I’m attending a discipleship class locally.  I didn’t know it was a discipleship class when I signed up. A friend of mine was goign to teach a class on Dallas Willard’s Divine Conspiracy, one of my favorite books of all time.  At the time I read it, it was a godsend in helping thing outside the religious obligation treadmill I’d been running on for almost 40 years.  But the class turns out to be less about the book and more about trying to be better disciples of Jesus.  Well, I guess we could all use a refresher course like that so I’ve stayed with it. The class has been a bit like a time-warp.  It has taken me back 30 years to when I thought discipleship is something we had to do for God, rather than learn to live inside his revelation.  

It’s reminded me that the life of Jesus is not found by trying to avoid our sins and or trying to incorporate more Christian practices in our life.  The life of Jesus is found inside a relationship that is so endearing sin loses it’s luster and its power, and finding what connects me better to him is the adventure of each day.  I remember well working so hard to try to connect with him and always frustrated at my fleeting and failed attempts. All the while he was revealing himself to me in ways I couldn’t recognize because I hadn’t earned them by my hard work.  Finding him as a real presence in my life changed everthing.  I still do some of the same practices, but for far different reasons.  They are no longer a substitute for the relationship I lacked, but simply a way of recognizing him.  And in working less to find him, I find myself working more with him in the joy of loving and serving others.  

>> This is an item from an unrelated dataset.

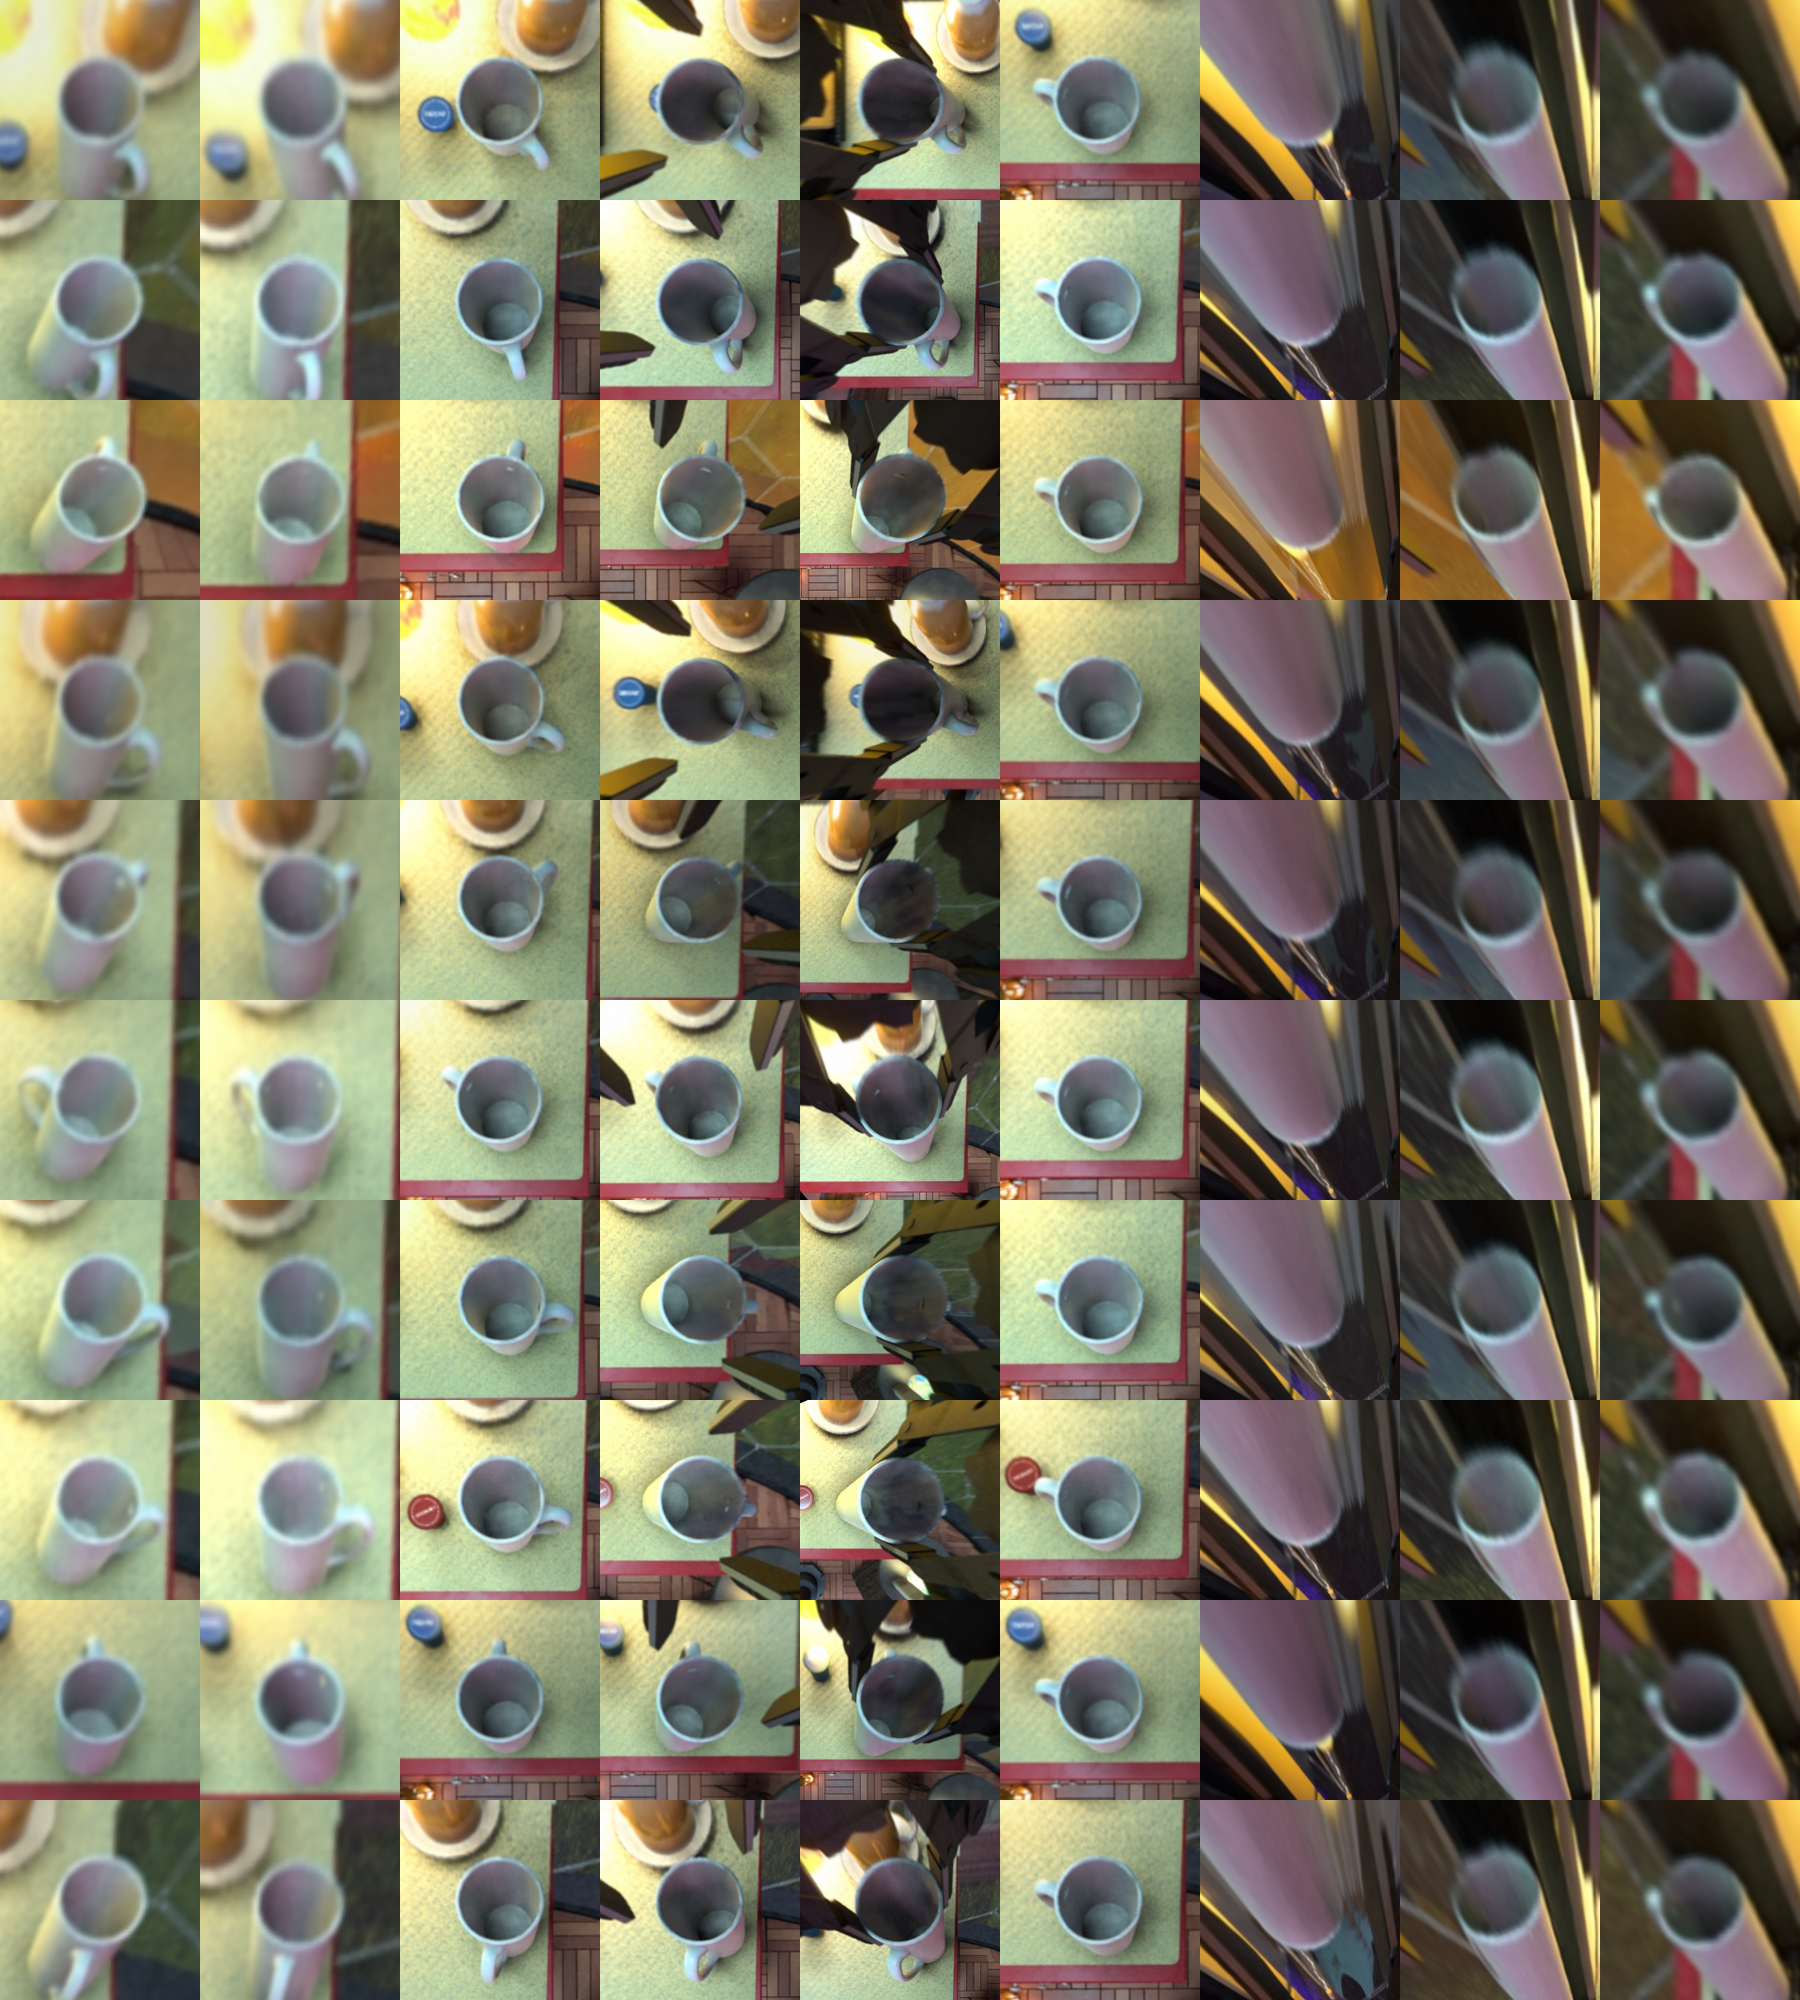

The life of Jesus is not about saying no to our desires and trying to follow his.  It’s really about coming to know him and in knowing him let him teach us how to say no to worldly appetities and desires, and yes to his unfolding purpose in our lives.  For me, it has made all the difference in the world and it is hard to watch others labor under a human effort approach to discipleship.  It may work in the short term when a class is holding them accountable, but in time it will fade away like all the other attempts unless they discover how to engage a Father of great affection. 

Even Dallas Willard said it that way:  “The eternal life of which Jesus speaks is not knowledge about God but an intimately interactive relationship with him.”  The disciplines don’t earn that, at their best the express the reality of it already happening in our hearts.  

Tomorrow I board a flight for Atlanta and to wander around Georgia and North Carolina for 10 days and explore that journey with others. There are some old friends I’ll cross paths with on this trip, and people I don’t know yet, who will likely become friends in the brief time we’ll have together.  If you’re interested in connecting with me and others on this journey while I’m there you can get details on my travel page.  After that I’ll be headed to Florida in early March, spending time in Orlando, Sarasota, and West Palm Beach.  You can join us there if you like. Then in April I’m planning on spending some time in Virginia, at least in Richmond and wherever else he may open doors.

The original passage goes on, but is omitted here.